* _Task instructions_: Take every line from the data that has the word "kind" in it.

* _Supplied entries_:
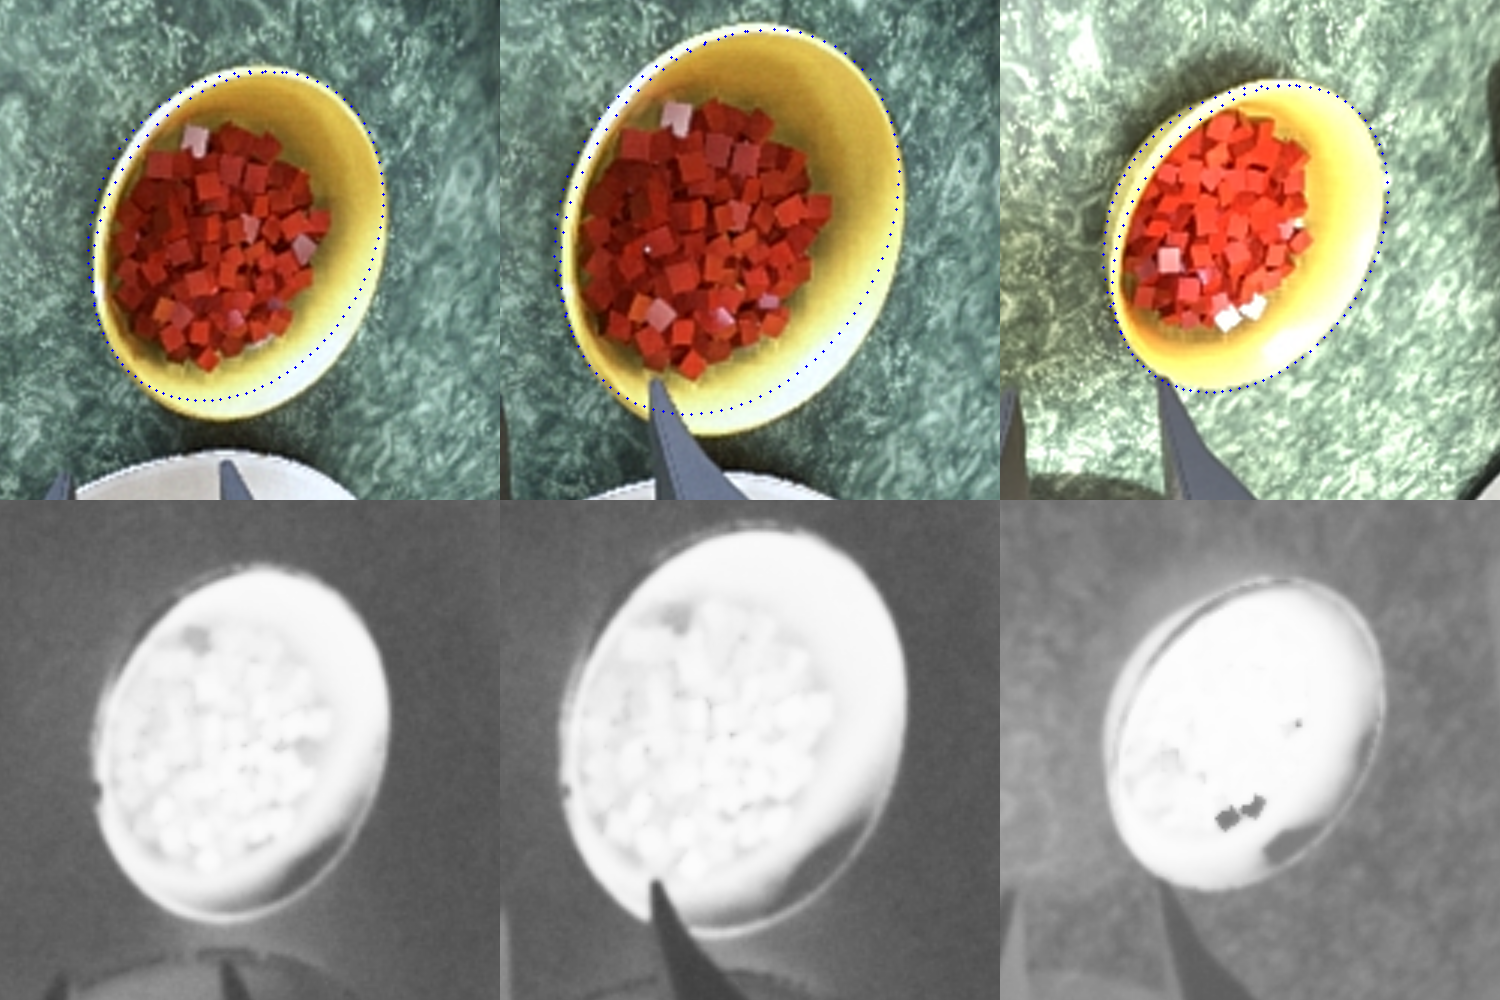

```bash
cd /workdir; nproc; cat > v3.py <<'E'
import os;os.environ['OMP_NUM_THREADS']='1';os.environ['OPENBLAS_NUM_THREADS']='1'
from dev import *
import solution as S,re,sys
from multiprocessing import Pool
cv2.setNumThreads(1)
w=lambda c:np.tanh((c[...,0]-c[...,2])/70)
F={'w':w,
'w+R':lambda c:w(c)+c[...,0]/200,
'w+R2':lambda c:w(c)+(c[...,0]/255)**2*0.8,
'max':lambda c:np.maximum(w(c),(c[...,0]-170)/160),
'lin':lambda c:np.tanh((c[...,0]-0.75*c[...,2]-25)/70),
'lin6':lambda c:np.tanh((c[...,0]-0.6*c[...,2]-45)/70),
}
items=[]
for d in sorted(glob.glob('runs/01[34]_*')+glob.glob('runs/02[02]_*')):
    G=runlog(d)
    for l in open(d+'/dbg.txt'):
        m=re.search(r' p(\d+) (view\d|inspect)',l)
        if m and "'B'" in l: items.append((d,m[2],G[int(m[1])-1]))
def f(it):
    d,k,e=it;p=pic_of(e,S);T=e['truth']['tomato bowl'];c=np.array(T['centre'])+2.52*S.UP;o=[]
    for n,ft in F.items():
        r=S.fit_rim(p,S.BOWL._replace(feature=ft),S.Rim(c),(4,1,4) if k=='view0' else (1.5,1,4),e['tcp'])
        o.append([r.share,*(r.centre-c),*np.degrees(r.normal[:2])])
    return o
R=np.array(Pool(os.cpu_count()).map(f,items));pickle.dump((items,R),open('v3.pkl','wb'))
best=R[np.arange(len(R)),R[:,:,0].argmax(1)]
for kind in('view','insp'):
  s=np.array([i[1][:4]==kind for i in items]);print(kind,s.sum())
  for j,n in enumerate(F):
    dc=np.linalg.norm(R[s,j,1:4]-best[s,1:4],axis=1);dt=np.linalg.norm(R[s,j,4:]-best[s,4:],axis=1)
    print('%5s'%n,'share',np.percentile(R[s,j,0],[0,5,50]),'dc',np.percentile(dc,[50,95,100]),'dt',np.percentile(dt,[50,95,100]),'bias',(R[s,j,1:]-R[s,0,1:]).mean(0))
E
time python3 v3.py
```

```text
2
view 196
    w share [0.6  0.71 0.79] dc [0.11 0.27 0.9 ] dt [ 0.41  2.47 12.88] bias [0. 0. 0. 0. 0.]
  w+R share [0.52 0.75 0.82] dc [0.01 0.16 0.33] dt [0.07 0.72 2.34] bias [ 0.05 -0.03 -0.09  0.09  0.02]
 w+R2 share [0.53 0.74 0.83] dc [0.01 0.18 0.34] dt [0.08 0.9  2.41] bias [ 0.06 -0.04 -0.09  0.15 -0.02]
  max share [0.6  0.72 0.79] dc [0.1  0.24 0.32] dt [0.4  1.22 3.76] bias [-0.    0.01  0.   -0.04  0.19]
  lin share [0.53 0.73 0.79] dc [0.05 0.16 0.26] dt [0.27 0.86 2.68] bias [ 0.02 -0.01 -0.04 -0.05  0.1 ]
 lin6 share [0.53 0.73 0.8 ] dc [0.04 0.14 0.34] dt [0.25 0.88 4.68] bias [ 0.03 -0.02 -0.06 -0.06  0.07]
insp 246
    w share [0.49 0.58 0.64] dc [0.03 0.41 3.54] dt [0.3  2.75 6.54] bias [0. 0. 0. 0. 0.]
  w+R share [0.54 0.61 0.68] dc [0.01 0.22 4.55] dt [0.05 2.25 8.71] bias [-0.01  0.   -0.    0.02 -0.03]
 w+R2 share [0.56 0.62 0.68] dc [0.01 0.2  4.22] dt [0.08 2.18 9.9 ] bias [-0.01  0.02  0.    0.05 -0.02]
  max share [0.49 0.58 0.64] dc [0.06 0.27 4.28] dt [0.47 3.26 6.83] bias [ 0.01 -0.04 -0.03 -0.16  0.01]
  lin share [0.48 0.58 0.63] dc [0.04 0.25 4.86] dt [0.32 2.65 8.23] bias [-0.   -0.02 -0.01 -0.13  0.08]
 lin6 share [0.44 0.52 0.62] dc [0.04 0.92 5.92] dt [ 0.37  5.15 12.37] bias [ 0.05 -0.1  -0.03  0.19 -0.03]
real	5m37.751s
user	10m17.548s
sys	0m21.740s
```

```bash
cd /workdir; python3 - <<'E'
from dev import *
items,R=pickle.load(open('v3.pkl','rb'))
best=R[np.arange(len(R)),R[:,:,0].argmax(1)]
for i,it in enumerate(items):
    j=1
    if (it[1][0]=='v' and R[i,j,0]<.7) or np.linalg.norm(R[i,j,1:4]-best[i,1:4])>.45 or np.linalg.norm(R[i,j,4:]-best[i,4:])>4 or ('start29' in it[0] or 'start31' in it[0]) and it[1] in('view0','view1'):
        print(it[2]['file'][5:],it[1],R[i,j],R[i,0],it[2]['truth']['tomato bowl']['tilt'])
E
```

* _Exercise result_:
for kind in('view','insp'):
  s=np.array([i[1][:4]==kind for i in items]);print(kind,s.sum())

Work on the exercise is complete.